Valid characters are the ASCII characters 32 to 126, which are instructions, and ASCII linefeed characters (10), which separate lines of code. The effect of any other character is undefined. All lines are padded with exclamation marks to the length of the longest line in the code, making the code space rectangular. Leaving the rectangle of code space is an error and results in undefined behavior.

Each character, when encountered, is converted to the list of prime factors of its ASCII value. Each such prime factor is then executed as an instruction, starting with the largest. For example, A has the ASCII value 65, whose prime factorization is 5 x 13. So if an A is encountered, first the 13 command is executed, then the 5 command.

After executing each command for a character, the program moves forward one character, unless one of the commands executed made the program terminate.

Data storage

ADJUST provides two stacks of 8-bit bytes and an 8-bit accumulator register. Initially, the stacks are empty and the accumulator register is set to 0. At any point in time, one stack is said to be lighter than the other if either (1) it is empty, while the other stack has one or more bytes; or (2) the topmost byte on it is larger than the topmost byte on the other stack. Note that the lighter stack is undefined when both stacks are empty or when each stack contains the same topmost byte. When the lighter stack is defined, the heavier stack is defined as the stack that is not the lighter stack. The stacks are arbitrarily referred to as "stack 1" and "stack 2."

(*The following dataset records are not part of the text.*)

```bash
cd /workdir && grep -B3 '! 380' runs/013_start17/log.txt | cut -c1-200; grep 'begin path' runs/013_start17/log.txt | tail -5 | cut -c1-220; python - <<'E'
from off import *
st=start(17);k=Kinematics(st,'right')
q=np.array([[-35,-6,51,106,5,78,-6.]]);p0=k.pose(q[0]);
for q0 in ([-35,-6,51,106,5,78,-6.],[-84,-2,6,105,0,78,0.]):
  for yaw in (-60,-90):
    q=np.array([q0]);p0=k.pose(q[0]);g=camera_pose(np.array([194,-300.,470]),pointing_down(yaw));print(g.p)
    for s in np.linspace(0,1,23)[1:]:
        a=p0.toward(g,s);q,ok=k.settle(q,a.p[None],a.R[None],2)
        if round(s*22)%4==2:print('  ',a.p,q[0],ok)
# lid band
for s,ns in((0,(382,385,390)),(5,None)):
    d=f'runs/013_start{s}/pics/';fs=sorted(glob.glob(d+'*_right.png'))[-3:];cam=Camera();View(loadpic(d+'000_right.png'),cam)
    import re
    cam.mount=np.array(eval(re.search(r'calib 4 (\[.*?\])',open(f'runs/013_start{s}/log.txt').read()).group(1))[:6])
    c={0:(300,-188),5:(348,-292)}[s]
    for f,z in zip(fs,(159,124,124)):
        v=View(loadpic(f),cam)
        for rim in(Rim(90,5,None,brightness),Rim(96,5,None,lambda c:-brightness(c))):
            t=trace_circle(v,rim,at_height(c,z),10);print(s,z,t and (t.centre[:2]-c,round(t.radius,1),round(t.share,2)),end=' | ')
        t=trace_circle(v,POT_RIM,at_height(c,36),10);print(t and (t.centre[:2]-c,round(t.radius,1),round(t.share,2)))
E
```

All arithmetic done on the accumulator treats the accumulator's value as signed and is computed modulo 256. Bits in a byte are considered to be numbered from 0 to 7, with 0 being the least significant.

Commands

2 Rotate the accumulator three bits to the right.
3 Push the accumulator's value onto the lighter stack, preferring stack 1 if both are equal, and turn 45 degrees left if stack 2 was used, 45 degrees right if stack 1 was used by default because each stack was equally heavy, 90 degrees left if stack 1 was lighter and the accumulator is nonzero, or 135 degrees right if stack 1 was lighter and the accumulator is zero; then move forward once.
5 Flip bit 0 of the accumulator.
7 Move forward once for every bit set in the accumulator.
11 Pop the heavier stack onto the accumulator; or if both stacks have the same value on top, pop that onto the accumulator; or if both stacks are empty, set accumulator to zero.
13 Pop a value from stack 2 and print it to stdout, or do nothing if stack 2 is empty.
17 Read a character from stdin and push it onto stack 1; or if EOF is received, turn 90 degrees to the right if bit 2 of the accumulator is set, then move forward once for each one of bits 3, 4, and 7 that is set. Note that the stacks are left undisturbed if EOF is received, and the accumulator is not changed in any case.
19 Do like instruction 17, but read from stack 2 rather than stdin, and treat stack 2 being empty as EOF.
23 Shift the accumulator five bits left unconditionally.
29 If the accumulator is 0, turn 45 degrees left, move forward two steps, move forward a third step if and only if stack 2 is lighter than stack 1, then turn 45 degrees right.
31 Move forward once.
37 If the lighter stack is defined, copy its value and push that value on the heavier stack. The accumulator is not affected by this operation, nor is the stack that was originally lighter.
41 If the lighter stack is defined, pop a value from the heavier stack and discard it.
43 Shift the accumulator one bit right; then, if the accumulator is now zero, move forward once and turn 90 degrees left.
47 If the lighter stack is defined, pop it onto the accumulator.
53 If stack 1 is the lighter stack, reverse bits 0-3 in the accumulator; otherwise, reverse bits 4-7.
59 Count the number of bits set in the accumulator and turn 45 degrees to the right that many times.
61 Swap the two stacks entirely.
67 Exit the program.

All prime numbers greater than 67 set the accumulator to themselves.